There will have to be one electronic ballot for Irish citizens, one electronic ballot for EU Citizens, and one electronic ballot for non-EU residents (is there another category?).
Looking at the official Electronic Voting website http://www.electronicvoting.ie I couldn't find any reference to this complication - I might need to read more though.
So, I think the question is, not only will the government have an answer for Benedicta Attoh's immigrant voters by the time the election happens, but also will the electronic voting machines be ready and include that answer.
Election is two months away - can the government solve this problem efficiently and on time?
Despite having a budget of millions and fancy offices. Why? Because dissent is not tolerated any longer by 'official' Ireland. Look at Cu Cullens Activities With Regard to Planning. Look at the Grey Bloc being told to shut up in the tribunal with their laughter that echoes in homes across the land. Look at the unprecedented Mayday Scaremongering. Look at the Govt sop to (blatantly unpolled and unmeasured) Anti - War Feeling in the week of Fallujah - giving meekly out a long time after the fact about a Pirate Flag on a US Warplane at Baldonnel. Look at the IT who now even screen their letters pages to fit in with a PD type agenda.

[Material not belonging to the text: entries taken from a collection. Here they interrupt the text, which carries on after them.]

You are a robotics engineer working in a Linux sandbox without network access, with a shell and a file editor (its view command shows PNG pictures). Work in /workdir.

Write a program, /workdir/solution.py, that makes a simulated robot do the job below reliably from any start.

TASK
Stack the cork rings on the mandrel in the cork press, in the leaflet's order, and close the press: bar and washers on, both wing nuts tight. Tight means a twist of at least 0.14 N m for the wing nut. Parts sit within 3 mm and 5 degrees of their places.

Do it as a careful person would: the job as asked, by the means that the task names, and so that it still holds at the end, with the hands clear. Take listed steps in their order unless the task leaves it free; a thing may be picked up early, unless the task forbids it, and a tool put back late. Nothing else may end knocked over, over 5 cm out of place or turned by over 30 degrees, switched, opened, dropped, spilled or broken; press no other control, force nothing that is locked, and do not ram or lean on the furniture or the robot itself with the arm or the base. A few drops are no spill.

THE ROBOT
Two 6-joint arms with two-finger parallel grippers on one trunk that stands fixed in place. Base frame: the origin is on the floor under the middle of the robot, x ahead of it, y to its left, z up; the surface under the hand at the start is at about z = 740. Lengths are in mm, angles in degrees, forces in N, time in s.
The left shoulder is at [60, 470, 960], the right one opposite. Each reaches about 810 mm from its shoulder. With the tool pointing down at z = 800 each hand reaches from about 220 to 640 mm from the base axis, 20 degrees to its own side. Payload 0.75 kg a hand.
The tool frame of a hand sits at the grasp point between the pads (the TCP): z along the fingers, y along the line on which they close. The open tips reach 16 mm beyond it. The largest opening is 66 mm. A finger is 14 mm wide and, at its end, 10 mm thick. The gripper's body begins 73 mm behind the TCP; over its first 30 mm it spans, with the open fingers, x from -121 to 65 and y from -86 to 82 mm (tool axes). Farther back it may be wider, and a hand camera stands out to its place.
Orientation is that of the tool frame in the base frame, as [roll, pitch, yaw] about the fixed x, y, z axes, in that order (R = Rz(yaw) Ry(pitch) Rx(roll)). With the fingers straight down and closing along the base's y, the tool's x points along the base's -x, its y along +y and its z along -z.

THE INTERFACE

"''Back home in Nigeria I was involved in politics"
What party was she involved in? If it was one of the rotten ganster parties that ally with Obasanjo I don't think people should vote for her.
Local Elections -
All registered residents.
Euro Elections -
All residents who are Irish or British citizens or are EU citizens who have proved themselves not to be registered in another country.
Dail elections -
Only residents who are Irish or British citizens.
Constitutional Referenda & Presidential elections -
Only residents who are Irish citizens.
All of course have to be over 18 and on the electoral register.
As there will be local, euro elctions as well as a referendum ther will be 3 types of voter. Those voting in one, two and three polls. Withe the electronic voting all the ballots will be in front of all voters. This presents difficulties for the polling staff, particularly those next to the machine, who will have to make sure that certain ballots are deactivated for certain voters. Previously the polling staff simply didn't hand out all the ballot papers.
was in the indo on weds
Red tape over ID robs immigrants of right to vote
http://www.unison.ie/irish_independent/stories.php3?ca=9&si=1163058&issue_id=10719
Sinn Féin Representative for Dublin South East, Daithí Doolan, speaking today in Dublin, called on Gardaí to co-operate fully with people registering to vote in the forthcoming elections. Mr. Doolan said, "current legislation requires people who are applying to be included on the register of electors for June to have their forms filled out in the presence of a Garda and signed by the Garda. While encouraging constituents to register to do so I have been alarmed by the fact that Gardaí are totally unaware of their obligations under this legislation. I have spoken to one Garda station here in Dublin's inner city and was concerned when Gardaí informed me that they were unaware of their role."
there was an artilce in the indo i think saying that prisoners haven't been giving the facilities to vote either even though they are entitled to , and of course the department are looking into it....... they'll be in a hurry who else is cut out?